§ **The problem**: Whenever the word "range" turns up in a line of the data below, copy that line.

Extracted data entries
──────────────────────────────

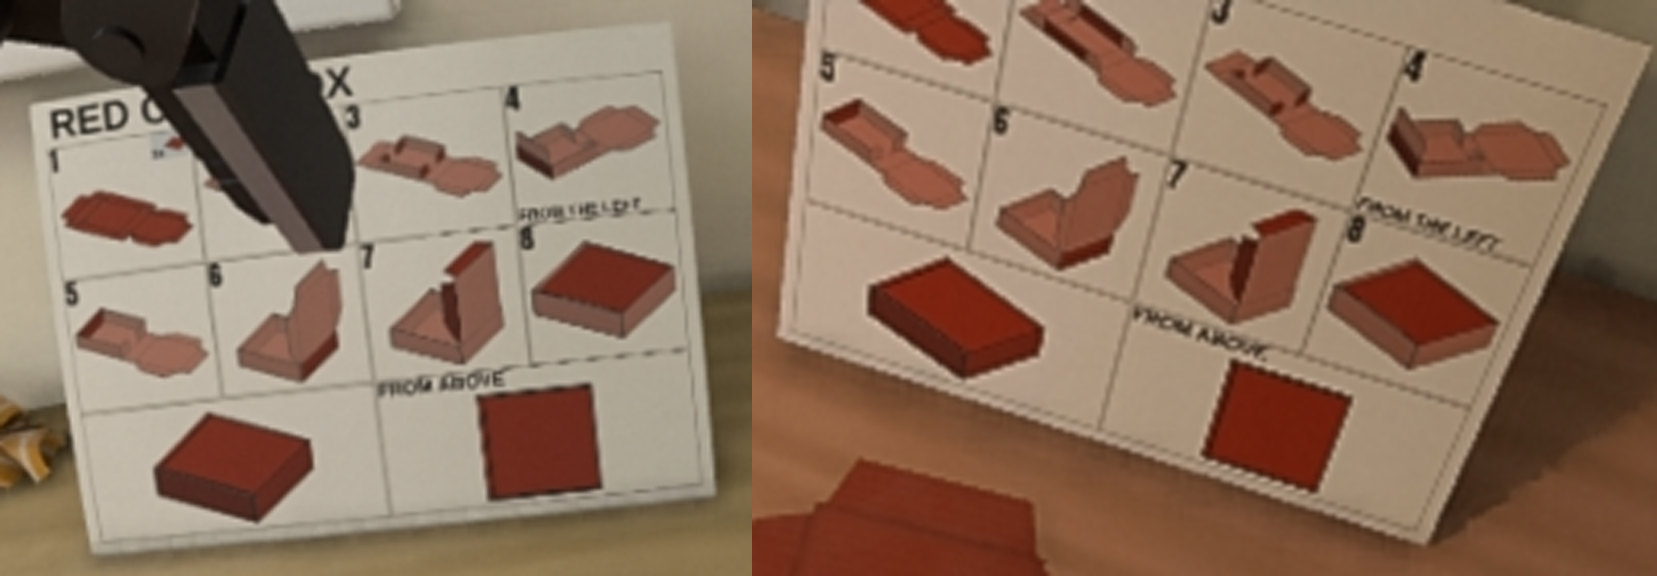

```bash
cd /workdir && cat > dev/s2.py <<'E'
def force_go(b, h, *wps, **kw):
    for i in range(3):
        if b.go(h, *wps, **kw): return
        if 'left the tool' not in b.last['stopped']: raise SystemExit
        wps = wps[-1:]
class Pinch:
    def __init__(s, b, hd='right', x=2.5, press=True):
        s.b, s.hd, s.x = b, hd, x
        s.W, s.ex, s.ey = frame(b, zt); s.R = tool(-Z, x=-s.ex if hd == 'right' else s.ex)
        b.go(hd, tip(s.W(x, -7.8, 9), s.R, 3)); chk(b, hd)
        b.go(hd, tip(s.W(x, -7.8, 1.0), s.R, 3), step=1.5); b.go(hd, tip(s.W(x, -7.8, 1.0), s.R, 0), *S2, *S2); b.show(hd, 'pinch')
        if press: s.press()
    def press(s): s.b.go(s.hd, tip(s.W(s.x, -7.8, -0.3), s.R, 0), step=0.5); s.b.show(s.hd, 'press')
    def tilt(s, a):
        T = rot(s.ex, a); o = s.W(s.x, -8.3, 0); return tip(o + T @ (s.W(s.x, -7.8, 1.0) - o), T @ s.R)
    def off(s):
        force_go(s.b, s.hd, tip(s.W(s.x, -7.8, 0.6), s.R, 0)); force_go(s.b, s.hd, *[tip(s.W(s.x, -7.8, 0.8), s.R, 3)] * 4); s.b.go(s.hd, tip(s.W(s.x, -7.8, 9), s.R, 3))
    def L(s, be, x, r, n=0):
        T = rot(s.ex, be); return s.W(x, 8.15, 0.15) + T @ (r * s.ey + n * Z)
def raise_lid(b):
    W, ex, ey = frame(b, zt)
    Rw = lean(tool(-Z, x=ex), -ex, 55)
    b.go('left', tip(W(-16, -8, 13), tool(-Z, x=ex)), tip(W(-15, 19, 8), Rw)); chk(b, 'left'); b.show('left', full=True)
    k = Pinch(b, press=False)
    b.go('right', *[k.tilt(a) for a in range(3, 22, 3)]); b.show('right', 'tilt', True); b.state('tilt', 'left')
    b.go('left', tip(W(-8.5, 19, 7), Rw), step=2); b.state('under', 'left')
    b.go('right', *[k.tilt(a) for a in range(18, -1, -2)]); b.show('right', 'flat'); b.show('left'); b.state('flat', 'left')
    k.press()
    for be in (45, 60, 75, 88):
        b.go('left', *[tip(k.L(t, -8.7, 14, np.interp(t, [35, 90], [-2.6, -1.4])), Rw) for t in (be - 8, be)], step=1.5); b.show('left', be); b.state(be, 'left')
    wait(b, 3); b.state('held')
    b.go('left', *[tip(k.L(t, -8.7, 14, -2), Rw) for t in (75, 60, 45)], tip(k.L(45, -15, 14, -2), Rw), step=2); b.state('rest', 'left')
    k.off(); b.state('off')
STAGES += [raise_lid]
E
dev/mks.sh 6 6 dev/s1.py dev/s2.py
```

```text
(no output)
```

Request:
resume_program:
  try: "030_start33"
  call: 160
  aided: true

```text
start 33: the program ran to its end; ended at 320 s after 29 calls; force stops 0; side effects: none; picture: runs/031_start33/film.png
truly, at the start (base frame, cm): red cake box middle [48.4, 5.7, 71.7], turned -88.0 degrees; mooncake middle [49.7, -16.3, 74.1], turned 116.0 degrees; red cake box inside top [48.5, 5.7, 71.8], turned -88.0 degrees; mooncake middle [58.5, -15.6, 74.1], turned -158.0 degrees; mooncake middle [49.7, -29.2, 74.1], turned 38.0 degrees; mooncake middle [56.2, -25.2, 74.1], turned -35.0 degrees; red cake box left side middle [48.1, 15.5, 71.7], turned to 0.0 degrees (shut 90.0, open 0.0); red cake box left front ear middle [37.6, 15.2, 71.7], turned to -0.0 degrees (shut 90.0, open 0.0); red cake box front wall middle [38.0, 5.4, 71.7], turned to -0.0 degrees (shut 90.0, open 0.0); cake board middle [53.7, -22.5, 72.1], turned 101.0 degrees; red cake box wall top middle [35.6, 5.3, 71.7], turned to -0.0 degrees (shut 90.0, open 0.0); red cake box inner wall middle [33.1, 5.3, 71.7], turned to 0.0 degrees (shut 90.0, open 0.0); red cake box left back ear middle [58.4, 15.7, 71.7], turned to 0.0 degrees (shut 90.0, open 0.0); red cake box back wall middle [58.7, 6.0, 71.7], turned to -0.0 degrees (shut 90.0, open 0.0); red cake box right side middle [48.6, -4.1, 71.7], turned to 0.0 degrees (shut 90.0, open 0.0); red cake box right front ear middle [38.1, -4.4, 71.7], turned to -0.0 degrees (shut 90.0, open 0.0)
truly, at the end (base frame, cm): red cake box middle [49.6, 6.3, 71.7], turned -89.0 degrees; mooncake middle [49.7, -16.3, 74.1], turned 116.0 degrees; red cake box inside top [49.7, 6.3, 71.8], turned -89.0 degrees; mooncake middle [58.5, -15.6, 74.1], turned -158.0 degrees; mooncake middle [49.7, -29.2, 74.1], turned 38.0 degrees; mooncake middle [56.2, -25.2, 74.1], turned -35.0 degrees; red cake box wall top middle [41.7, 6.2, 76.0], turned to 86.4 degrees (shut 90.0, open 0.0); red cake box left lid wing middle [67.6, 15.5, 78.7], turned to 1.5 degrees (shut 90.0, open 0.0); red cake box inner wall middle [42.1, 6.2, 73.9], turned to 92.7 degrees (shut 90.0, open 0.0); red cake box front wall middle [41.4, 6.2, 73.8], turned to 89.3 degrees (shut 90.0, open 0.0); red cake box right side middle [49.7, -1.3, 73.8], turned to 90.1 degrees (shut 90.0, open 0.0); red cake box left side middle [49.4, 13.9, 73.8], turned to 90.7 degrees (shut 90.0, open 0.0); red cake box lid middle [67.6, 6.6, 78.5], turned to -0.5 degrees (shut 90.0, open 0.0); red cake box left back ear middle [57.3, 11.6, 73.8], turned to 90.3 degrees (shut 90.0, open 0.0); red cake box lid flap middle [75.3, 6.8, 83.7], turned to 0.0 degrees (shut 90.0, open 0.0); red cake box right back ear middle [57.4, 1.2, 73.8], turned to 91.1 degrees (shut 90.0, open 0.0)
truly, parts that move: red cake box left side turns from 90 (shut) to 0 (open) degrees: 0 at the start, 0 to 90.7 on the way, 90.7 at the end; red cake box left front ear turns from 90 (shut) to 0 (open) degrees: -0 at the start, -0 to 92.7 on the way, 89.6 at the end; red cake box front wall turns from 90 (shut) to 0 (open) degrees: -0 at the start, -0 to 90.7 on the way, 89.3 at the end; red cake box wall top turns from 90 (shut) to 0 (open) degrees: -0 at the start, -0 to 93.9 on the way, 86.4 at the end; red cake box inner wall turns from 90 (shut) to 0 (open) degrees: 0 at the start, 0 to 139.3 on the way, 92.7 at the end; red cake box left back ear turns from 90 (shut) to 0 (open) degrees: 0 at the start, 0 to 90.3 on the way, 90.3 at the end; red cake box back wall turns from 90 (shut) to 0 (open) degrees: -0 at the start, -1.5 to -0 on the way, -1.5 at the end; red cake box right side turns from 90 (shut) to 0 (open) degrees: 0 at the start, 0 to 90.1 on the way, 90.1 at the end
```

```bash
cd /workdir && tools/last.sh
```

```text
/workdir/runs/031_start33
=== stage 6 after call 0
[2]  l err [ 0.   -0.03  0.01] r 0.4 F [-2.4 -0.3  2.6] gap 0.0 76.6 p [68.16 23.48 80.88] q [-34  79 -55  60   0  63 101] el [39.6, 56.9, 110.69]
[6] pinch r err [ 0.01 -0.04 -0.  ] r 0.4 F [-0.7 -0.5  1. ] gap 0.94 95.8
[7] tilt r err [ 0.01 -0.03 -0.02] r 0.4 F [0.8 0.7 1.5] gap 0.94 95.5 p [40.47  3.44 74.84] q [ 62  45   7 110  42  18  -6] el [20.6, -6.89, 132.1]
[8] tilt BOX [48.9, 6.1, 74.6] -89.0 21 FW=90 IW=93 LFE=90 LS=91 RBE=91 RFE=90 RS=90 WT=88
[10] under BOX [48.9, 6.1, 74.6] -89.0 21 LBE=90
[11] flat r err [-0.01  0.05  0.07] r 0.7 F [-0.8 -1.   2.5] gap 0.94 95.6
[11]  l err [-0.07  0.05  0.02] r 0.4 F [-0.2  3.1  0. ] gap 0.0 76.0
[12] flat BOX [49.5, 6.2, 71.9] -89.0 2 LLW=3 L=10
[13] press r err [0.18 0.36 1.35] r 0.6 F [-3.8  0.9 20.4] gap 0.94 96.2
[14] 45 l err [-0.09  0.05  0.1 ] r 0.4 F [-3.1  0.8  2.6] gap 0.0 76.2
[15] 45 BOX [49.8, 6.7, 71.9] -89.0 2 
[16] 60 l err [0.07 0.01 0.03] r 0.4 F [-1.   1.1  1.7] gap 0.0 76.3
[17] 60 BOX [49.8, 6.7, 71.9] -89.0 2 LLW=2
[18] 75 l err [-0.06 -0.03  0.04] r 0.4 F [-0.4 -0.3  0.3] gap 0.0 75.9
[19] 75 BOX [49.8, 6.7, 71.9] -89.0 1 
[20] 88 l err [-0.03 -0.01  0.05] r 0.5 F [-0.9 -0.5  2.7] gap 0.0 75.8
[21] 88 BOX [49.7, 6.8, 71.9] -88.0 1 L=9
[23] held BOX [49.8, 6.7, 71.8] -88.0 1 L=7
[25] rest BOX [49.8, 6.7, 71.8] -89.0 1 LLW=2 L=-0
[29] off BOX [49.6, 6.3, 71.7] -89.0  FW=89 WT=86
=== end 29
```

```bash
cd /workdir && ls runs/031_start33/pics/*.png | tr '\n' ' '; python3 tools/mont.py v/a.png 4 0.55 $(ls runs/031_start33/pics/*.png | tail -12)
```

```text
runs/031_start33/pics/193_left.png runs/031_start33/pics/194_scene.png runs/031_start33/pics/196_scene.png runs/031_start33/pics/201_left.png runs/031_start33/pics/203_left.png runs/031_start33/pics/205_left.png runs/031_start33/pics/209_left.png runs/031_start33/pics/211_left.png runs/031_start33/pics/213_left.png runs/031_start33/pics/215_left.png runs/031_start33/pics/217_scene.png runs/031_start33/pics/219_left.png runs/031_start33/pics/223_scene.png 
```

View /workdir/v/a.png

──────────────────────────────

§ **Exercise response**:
    for i in range(3):
    b.go('right', *[k.tilt(a) for a in range(3, 22, 3)]); b.show('right', 'tilt', True); b.state('tilt', 'left')
    b.go('right', *[k.tilt(a) for a in range(18, -1, -2)]); b.show('right', 'flat'); b.show('left'); b.state('flat', 'left')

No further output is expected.